SB : Pourquoi se concentrer que sur les vins végans ?

CB : Mon interrogation était plus pourquoi on ajoute autant de choses dans le vin ? Et plus spécifiquement des produits d’origine animale. Le livre parle principalement de vins sans intrants, point barre. Que ce soit d’origine animale ou pas. Ça c’est mon choix, je trouve que derrière ça dit quelque chose du rapport à l’environnement, du rapport aux pratiques culturales qui correspondent plus à mon éthique personnelle. De se dire que c’est quelqu’un qui a fait un vin juste avec son raisin. Et il se trouve que ça fait écho avec la problématique végan.

SB : Est-ce qu’il faut être bio pour être un vin végan ?

CB : Non ça marche dans les deux sens, tout ce qui est bio n’est pas végan et tout ce qui est végan n’est pas bio (voir notre article : Le vin vegan : explications). Les labels végan actuels ne sont pas contraignants en termes de pratiques bio, il n’est pas obligatoire d’être certifié bio pour être végan. Même si certains comme le label V, de l’association végétarienne de France encouragent fortement leurs adhérents à aller vers une pratique bio. Et il y a le label EVE VEGAN qui a 4 critères et le dernier critère est d’être labelisé en agriculture biovégétale.

SB : Est-ce qu’un vin en biodynamie peut-être végan ? Comment faire quand on utilise de la corne de bouse ?

CB : Oui on peut être végan et utiliser de la corne de bouse, puisque les critères des labels se font au niveau des intrants dans le vin.

SB : Qu’est-ce qu’un vigneron peut mettre dans son vin qui soit d’origine animale ?

CB : Du blanc d’œuf, de la colle de poisson, de l’albumine, (qui vient du blanc d’œuf), de la gélatine.

SB : Est-ce que la mouvance des vins natures qui tend à ne pas filtrer les vins va dans le sens des vins végan ?

Oui tout à fait les vins natures entrent d’emblée dans tous les critères puisque ce sont des vins sans intrant.
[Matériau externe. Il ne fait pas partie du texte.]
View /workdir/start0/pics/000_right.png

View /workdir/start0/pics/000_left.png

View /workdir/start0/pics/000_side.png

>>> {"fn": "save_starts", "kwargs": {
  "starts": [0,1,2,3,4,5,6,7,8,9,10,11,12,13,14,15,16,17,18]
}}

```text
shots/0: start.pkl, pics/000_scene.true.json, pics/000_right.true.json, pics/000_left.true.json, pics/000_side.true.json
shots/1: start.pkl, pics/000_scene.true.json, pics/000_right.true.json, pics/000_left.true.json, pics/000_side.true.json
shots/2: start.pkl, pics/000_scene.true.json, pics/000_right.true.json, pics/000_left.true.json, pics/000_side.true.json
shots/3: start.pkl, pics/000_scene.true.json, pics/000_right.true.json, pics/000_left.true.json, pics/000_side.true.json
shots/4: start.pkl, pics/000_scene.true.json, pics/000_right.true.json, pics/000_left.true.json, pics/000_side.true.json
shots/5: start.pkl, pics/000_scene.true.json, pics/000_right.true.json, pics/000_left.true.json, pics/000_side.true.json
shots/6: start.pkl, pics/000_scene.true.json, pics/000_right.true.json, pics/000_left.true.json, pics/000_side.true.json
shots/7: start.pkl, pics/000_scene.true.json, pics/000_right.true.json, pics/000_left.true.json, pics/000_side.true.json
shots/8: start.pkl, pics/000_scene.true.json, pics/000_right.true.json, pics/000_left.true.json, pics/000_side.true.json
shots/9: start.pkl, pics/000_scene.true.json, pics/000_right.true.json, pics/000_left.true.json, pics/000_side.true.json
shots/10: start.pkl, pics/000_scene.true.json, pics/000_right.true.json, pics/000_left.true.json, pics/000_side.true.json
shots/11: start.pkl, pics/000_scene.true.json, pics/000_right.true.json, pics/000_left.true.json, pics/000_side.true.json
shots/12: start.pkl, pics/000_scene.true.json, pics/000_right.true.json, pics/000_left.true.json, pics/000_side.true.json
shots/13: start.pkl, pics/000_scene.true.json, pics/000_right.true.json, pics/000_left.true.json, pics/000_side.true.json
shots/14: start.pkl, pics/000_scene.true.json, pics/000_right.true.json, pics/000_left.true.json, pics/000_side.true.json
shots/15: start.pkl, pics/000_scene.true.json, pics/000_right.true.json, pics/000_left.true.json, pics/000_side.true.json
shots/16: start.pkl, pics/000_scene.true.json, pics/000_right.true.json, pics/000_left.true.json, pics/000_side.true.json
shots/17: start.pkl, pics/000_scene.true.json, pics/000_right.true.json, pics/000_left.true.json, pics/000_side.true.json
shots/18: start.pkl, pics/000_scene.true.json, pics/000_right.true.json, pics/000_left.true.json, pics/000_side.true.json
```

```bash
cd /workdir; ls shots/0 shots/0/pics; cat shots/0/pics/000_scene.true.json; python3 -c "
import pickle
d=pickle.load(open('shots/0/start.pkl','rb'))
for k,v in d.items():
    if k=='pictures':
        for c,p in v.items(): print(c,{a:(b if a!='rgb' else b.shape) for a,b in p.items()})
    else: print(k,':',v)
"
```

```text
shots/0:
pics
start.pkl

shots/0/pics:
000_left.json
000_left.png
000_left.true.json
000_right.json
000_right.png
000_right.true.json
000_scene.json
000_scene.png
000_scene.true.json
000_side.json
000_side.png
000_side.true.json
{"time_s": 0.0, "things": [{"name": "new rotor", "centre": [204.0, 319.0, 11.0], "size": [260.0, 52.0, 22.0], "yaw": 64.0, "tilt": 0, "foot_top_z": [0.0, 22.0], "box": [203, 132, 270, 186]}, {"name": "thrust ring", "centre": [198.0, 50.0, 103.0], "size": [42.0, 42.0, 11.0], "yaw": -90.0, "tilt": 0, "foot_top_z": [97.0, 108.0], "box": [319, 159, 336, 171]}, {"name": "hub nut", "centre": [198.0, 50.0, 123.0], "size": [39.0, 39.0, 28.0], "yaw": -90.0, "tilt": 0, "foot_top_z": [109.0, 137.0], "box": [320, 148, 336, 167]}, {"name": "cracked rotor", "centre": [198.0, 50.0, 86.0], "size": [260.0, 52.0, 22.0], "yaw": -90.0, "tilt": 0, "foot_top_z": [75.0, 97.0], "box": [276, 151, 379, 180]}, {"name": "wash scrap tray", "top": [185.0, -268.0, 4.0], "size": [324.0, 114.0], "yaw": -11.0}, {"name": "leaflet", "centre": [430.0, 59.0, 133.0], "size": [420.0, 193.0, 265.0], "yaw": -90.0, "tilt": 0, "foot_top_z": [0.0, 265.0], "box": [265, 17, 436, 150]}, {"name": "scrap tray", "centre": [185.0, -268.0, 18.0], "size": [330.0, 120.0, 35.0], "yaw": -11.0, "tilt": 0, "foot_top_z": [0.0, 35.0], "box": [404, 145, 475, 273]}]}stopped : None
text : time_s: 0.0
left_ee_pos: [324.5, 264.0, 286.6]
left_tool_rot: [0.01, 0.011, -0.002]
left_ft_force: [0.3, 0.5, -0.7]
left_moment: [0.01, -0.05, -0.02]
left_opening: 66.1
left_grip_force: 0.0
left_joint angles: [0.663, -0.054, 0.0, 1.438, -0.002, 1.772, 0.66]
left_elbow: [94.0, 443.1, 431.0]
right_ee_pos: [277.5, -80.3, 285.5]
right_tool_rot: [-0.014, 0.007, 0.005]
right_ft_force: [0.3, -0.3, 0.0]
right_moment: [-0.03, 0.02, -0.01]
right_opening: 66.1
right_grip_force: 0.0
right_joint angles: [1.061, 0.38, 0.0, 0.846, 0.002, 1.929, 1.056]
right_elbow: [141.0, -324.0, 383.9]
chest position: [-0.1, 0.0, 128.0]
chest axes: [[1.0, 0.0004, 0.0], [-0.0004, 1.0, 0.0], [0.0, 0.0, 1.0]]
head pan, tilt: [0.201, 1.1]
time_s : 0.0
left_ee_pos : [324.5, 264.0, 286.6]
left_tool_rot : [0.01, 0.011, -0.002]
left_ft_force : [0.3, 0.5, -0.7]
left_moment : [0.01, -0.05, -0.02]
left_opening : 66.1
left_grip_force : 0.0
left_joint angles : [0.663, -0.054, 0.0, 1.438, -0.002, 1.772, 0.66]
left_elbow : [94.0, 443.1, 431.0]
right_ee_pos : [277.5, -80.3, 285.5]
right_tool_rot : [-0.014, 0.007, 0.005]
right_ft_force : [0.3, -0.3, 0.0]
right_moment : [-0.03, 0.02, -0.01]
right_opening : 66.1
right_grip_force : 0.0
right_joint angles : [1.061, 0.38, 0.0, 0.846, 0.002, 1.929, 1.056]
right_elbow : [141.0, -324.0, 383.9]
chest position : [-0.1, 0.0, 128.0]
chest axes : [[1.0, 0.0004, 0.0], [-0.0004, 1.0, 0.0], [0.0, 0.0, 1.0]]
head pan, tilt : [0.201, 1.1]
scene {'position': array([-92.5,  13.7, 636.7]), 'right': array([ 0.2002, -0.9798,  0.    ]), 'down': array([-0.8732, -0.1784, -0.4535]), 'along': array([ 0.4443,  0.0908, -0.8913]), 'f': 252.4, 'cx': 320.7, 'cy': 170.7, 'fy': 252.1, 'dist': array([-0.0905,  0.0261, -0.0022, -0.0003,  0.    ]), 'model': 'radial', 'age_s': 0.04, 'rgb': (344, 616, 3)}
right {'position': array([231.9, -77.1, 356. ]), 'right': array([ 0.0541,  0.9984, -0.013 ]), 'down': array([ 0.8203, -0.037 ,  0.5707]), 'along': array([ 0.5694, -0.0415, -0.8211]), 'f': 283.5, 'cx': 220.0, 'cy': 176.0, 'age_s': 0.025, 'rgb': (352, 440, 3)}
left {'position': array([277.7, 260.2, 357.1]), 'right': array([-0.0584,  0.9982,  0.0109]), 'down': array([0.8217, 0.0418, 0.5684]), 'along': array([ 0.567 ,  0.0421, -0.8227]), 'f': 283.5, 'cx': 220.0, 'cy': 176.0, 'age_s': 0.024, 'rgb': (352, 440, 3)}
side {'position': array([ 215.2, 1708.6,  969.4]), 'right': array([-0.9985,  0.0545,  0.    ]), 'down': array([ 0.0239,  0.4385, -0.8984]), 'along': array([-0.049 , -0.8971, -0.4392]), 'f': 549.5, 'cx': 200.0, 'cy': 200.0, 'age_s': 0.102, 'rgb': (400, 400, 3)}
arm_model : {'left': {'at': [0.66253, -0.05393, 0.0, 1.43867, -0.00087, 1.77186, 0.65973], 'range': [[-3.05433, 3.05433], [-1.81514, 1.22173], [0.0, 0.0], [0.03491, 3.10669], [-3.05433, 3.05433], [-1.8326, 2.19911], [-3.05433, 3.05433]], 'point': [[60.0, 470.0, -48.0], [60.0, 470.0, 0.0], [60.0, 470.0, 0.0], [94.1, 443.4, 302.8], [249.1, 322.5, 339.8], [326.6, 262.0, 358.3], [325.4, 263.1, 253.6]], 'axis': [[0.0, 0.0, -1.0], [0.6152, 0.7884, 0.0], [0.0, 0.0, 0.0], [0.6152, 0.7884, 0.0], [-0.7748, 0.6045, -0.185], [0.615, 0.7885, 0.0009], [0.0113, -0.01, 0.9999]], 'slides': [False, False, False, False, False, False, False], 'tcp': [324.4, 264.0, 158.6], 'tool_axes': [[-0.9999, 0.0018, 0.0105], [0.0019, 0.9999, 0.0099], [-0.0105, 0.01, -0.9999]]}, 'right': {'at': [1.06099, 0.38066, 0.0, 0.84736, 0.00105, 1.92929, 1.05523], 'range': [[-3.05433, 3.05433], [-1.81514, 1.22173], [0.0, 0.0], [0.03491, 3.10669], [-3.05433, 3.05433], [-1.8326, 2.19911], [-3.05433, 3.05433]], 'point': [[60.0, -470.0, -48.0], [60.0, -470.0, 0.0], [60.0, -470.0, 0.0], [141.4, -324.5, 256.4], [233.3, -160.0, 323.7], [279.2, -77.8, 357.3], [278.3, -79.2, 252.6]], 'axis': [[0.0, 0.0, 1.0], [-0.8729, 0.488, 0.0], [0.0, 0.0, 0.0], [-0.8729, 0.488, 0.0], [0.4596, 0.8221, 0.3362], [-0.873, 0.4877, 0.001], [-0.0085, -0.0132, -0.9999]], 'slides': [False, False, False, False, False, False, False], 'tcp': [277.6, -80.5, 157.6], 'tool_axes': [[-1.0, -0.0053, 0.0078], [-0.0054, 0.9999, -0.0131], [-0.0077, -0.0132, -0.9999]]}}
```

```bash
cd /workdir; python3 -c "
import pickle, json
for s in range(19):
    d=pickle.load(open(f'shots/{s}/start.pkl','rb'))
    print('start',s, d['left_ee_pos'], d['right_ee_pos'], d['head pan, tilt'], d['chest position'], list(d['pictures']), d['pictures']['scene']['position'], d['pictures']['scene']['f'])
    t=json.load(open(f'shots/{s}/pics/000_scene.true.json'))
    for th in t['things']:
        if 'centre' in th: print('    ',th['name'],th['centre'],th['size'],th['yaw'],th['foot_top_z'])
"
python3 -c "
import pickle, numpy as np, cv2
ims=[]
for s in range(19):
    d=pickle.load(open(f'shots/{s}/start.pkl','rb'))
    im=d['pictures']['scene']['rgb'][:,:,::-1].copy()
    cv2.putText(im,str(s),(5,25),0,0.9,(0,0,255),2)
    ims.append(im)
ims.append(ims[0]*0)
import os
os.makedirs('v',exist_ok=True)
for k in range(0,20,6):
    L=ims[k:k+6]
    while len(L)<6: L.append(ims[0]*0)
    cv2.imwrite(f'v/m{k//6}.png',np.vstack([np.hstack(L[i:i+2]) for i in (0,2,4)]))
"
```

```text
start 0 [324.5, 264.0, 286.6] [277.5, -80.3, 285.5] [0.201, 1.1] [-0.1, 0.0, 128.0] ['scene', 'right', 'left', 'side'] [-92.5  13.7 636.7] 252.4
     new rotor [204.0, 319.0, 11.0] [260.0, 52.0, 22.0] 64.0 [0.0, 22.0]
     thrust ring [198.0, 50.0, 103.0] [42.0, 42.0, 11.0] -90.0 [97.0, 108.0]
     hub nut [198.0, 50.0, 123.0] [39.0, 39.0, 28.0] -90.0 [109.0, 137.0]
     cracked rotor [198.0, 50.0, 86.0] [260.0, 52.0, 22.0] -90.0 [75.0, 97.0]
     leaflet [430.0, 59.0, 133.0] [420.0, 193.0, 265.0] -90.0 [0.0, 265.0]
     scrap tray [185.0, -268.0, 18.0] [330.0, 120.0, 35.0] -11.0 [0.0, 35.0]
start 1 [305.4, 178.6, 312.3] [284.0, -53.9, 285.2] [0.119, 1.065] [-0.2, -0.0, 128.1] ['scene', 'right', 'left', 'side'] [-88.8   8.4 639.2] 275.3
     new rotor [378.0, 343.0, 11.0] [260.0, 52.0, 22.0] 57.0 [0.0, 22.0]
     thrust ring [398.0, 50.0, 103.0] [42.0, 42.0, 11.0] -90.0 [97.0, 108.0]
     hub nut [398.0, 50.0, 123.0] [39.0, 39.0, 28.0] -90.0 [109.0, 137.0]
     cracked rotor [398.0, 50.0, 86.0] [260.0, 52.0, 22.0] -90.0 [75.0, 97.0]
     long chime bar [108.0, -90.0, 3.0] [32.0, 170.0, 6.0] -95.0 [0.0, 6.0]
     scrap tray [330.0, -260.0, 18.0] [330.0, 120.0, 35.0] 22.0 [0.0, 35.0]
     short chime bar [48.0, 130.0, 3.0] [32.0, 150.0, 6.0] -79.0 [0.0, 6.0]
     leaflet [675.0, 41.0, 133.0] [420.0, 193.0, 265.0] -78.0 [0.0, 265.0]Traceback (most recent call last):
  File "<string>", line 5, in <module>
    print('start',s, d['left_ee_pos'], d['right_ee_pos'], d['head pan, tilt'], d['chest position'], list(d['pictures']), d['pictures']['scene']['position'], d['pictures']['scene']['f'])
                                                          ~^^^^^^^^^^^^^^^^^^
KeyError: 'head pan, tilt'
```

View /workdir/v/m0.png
Ce sont vraiment des vins pur raisin.

SB : Quelles seraient tes suggestions d’accords mets et vin dans un bar à vin végétalien si on enlevait les assiettes de charcuteries et fromage ?
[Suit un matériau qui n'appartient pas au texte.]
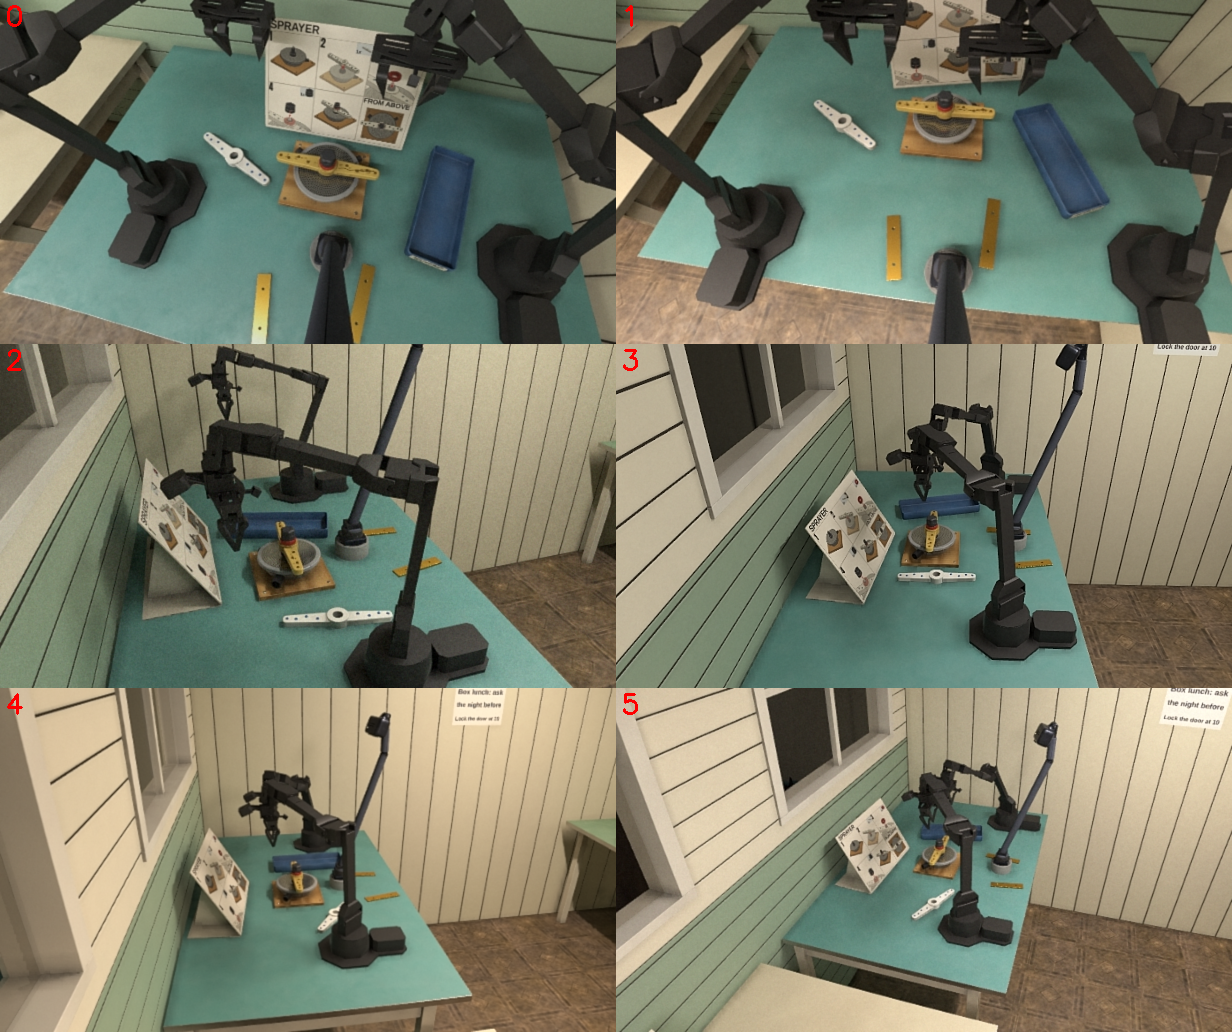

CB : Déjà on oublie les bâtonnets de carottes et les tomates cerises. Ce qui marche très bien c’est le houmous, les falafels, les tartinades en conserve, goût poivron, tomates. Ensuite taboulé, rouleaux de printemps végé, les samoussas.
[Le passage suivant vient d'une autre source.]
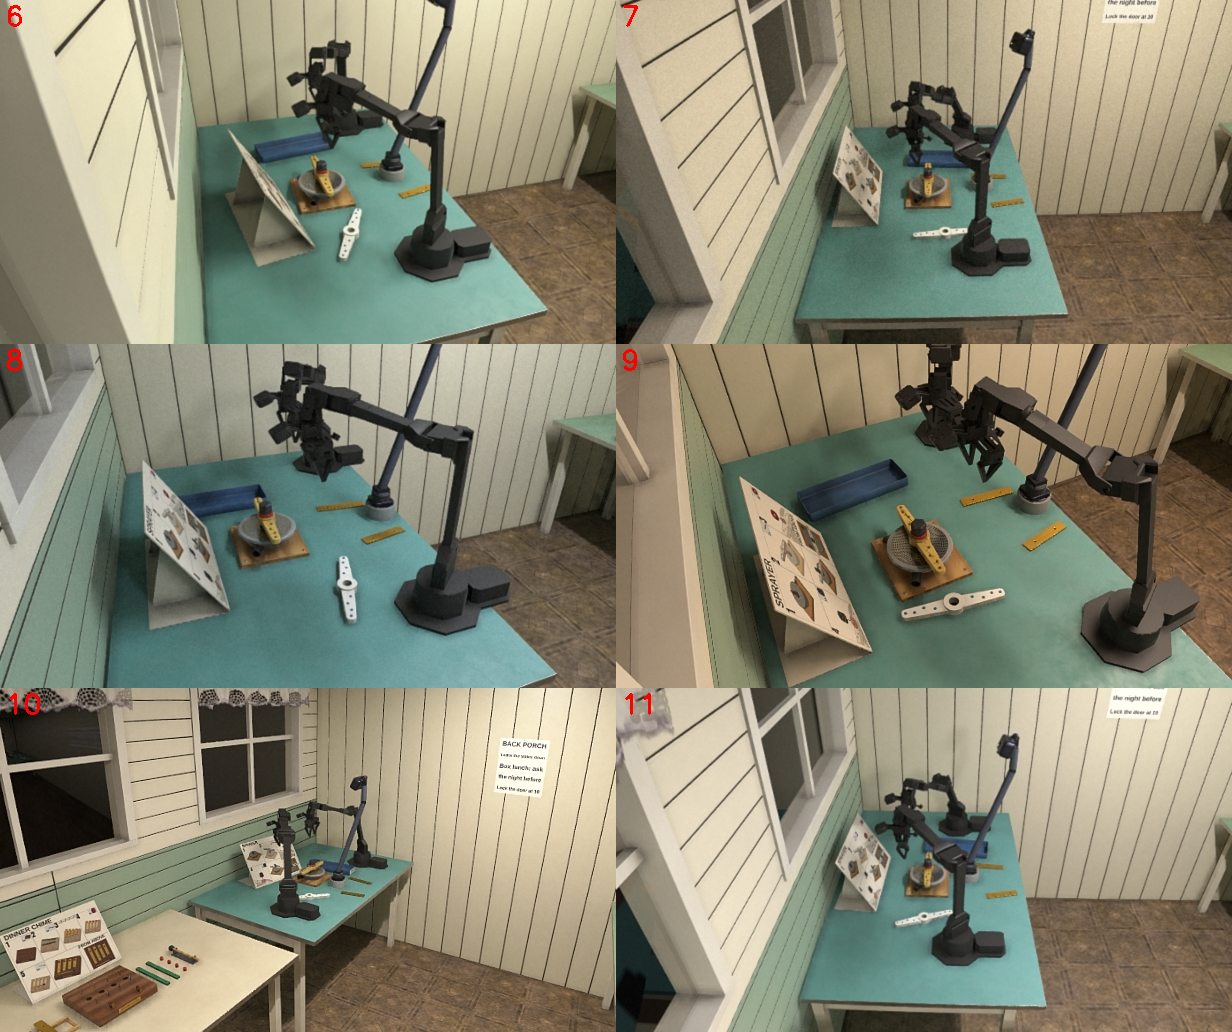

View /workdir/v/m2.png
Pour plus d’idées de recettes allez voir notre article : nos astuces pour intégrer une cuisine vegan dans votre alimentation.

Si vous êtes végans et que vous voyez un vin nature mais qu’il n’y a pas de logo végan, vous pouvez vous dire que le vin est produit avec une démarche qui va respecter le vivant de manière générale donc ne va pas utiliser de colle d’origine animale.